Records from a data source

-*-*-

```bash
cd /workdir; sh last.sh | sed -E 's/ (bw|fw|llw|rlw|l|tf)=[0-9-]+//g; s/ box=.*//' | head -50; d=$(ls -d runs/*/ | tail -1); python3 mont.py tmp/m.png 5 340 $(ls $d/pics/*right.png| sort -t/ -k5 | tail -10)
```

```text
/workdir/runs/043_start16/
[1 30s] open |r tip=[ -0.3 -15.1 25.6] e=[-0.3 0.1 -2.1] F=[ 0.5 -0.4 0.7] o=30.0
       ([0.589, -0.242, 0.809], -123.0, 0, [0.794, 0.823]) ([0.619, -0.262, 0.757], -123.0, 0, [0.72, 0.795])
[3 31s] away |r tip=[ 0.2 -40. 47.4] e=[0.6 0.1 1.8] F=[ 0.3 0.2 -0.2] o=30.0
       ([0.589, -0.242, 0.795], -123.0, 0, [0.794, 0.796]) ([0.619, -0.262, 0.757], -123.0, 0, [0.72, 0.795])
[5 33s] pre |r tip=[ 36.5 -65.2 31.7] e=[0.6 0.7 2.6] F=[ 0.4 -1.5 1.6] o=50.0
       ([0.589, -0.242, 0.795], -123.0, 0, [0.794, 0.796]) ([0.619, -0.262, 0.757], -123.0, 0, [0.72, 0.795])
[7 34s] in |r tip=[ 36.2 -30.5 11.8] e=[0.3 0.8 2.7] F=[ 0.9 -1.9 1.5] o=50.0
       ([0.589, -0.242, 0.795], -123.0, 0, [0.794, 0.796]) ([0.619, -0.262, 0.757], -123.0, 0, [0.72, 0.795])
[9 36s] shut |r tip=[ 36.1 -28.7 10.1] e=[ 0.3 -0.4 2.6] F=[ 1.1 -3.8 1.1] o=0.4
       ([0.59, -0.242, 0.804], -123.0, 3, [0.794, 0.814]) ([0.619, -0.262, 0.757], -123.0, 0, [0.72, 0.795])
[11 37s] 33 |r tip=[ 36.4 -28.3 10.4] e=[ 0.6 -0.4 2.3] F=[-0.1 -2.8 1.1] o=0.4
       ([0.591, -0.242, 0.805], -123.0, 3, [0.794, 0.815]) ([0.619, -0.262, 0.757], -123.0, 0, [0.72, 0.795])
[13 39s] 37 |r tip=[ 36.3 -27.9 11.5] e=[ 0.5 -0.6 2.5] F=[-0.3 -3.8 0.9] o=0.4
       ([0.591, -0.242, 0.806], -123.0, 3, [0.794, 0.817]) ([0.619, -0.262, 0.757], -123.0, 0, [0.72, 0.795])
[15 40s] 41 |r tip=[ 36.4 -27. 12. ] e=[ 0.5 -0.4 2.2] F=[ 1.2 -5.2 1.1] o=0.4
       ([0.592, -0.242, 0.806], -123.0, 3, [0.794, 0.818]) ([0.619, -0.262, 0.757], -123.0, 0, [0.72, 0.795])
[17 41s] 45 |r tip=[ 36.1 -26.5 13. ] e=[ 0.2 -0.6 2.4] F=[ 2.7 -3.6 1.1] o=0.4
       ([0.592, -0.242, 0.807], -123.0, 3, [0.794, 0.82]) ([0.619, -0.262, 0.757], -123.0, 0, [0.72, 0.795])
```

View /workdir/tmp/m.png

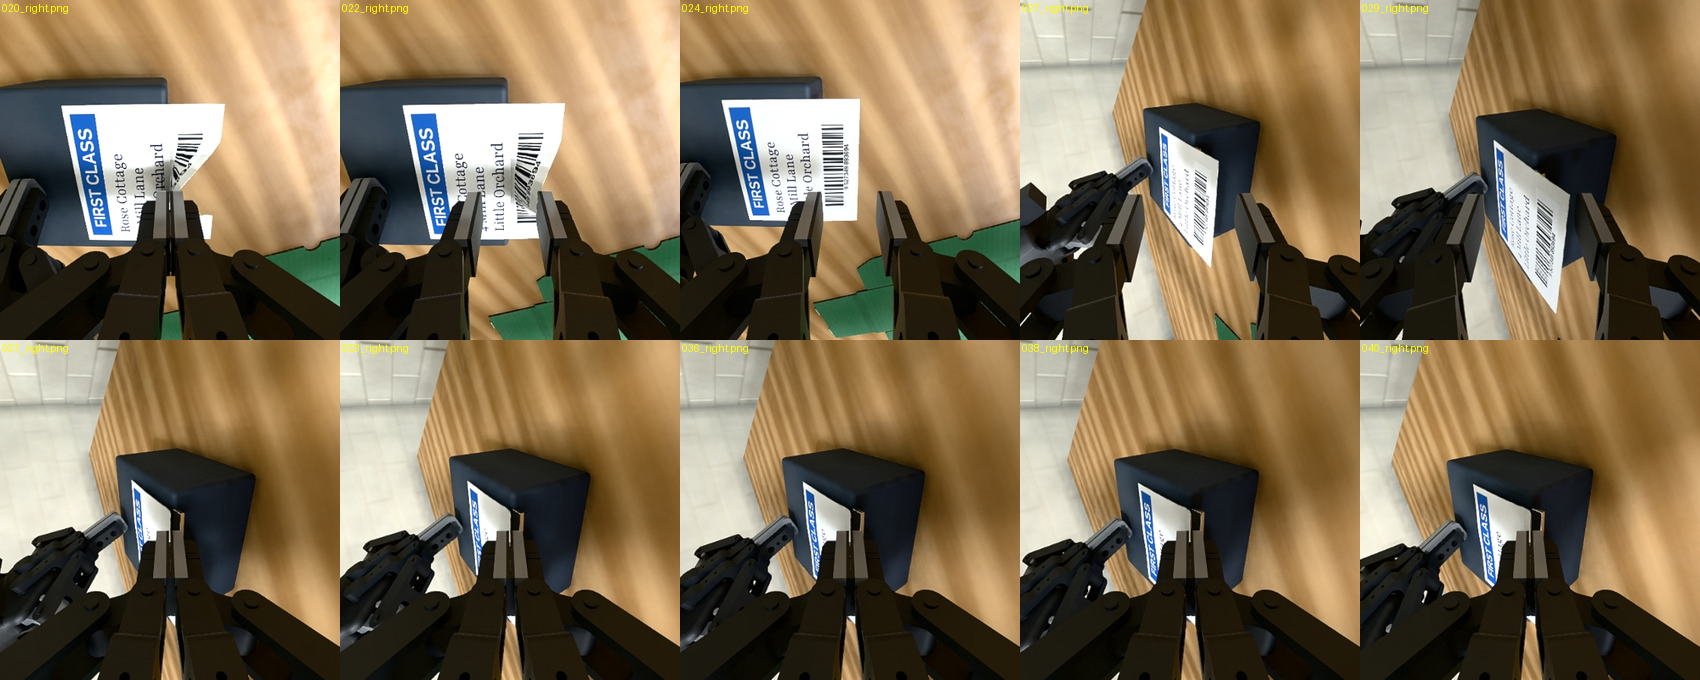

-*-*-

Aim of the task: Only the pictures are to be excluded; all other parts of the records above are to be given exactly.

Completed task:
```bash
cd /workdir; sh last.sh | sed -E 's/ (bw|fw|llw|rlw|l|tf)=[0-9-]+//g; s/ box=.*//' | head -50; d=$(ls -d runs/*/ | tail -1); python3 mont.py tmp/m.png 5 340 $(ls $d/pics/*right.png| sort -t/ -k5 | tail -10)
```

```text
/workdir/runs/043_start16/
[1 30s] open |r tip=[ -0.3 -15.1 25.6] e=[-0.3 0.1 -2.1] F=[ 0.5 -0.4 0.7] o=30.0
       ([0.589, -0.242, 0.809], -123.0, 0, [0.794, 0.823]) ([0.619, -0.262, 0.757], -123.0, 0, [0.72, 0.795])
[3 31s] away |r tip=[ 0.2 -40. 47.4] e=[0.6 0.1 1.8] F=[ 0.3 0.2 -0.2] o=30.0
       ([0.589, -0.242, 0.795], -123.0, 0, [0.794, 0.796]) ([0.619, -0.262, 0.757], -123.0, 0, [0.72, 0.795])
[5 33s] pre |r tip=[ 36.5 -65.2 31.7] e=[0.6 0.7 2.6] F=[ 0.4 -1.5 1.6] o=50.0
       ([0.589, -0.242, 0.795], -123.0, 0, [0.794, 0.796]) ([0.619, -0.262, 0.757], -123.0, 0, [0.72, 0.795])
[7 34s] in |r tip=[ 36.2 -30.5 11.8] e=[0.3 0.8 2.7] F=[ 0.9 -1.9 1.5] o=50.0
       ([0.589, -0.242, 0.795], -123.0, 0, [0.794, 0.796]) ([0.619, -0.262, 0.757], -123.0, 0, [0.72, 0.795])
[9 36s] shut |r tip=[ 36.1 -28.7 10.1] e=[ 0.3 -0.4 2.6] F=[ 1.1 -3.8 1.1] o=0.4
       ([0.59, -0.242, 0.804], -123.0, 3, [0.794, 0.814]) ([0.619, -0.262, 0.757], -123.0, 0, [0.72, 0.795])
[11 37s] 33 |r tip=[ 36.4 -28.3 10.4] e=[ 0.6 -0.4 2.3] F=[-0.1 -2.8 1.1] o=0.4
       ([0.591, -0.242, 0.805], -123.0, 3, [0.794, 0.815]) ([0.619, -0.262, 0.757], -123.0, 0, [0.72, 0.795])
[13 39s] 37 |r tip=[ 36.3 -27.9 11.5] e=[ 0.5 -0.6 2.5] F=[-0.3 -3.8 0.9] o=0.4
       ([0.591, -0.242, 0.806], -123.0, 3, [0.794, 0.817]) ([0.619, -0.262, 0.757], -123.0, 0, [0.72, 0.795])
[15 40s] 41 |r tip=[ 36.4 -27. 12. ] e=[ 0.5 -0.4 2.2] F=[ 1.2 -5.2 1.1] o=0.4
       ([0.592, -0.242, 0.806], -123.0, 3, [0.794, 0.818]) ([0.619, -0.262, 0.757], -123.0, 0, [0.72, 0.795])
[17 41s] 45 |r tip=[ 36.1 -26.5 13. ] e=[ 0.2 -0.6 2.4] F=[ 2.7 -3.6 1.1] o=0.4
       ([0.592, -0.242, 0.807], -123.0, 3, [0.794, 0.82]) ([0.619, -0.262, 0.757], -123.0, 0, [0.72, 0.795])
```

View /workdir/tmp/m.png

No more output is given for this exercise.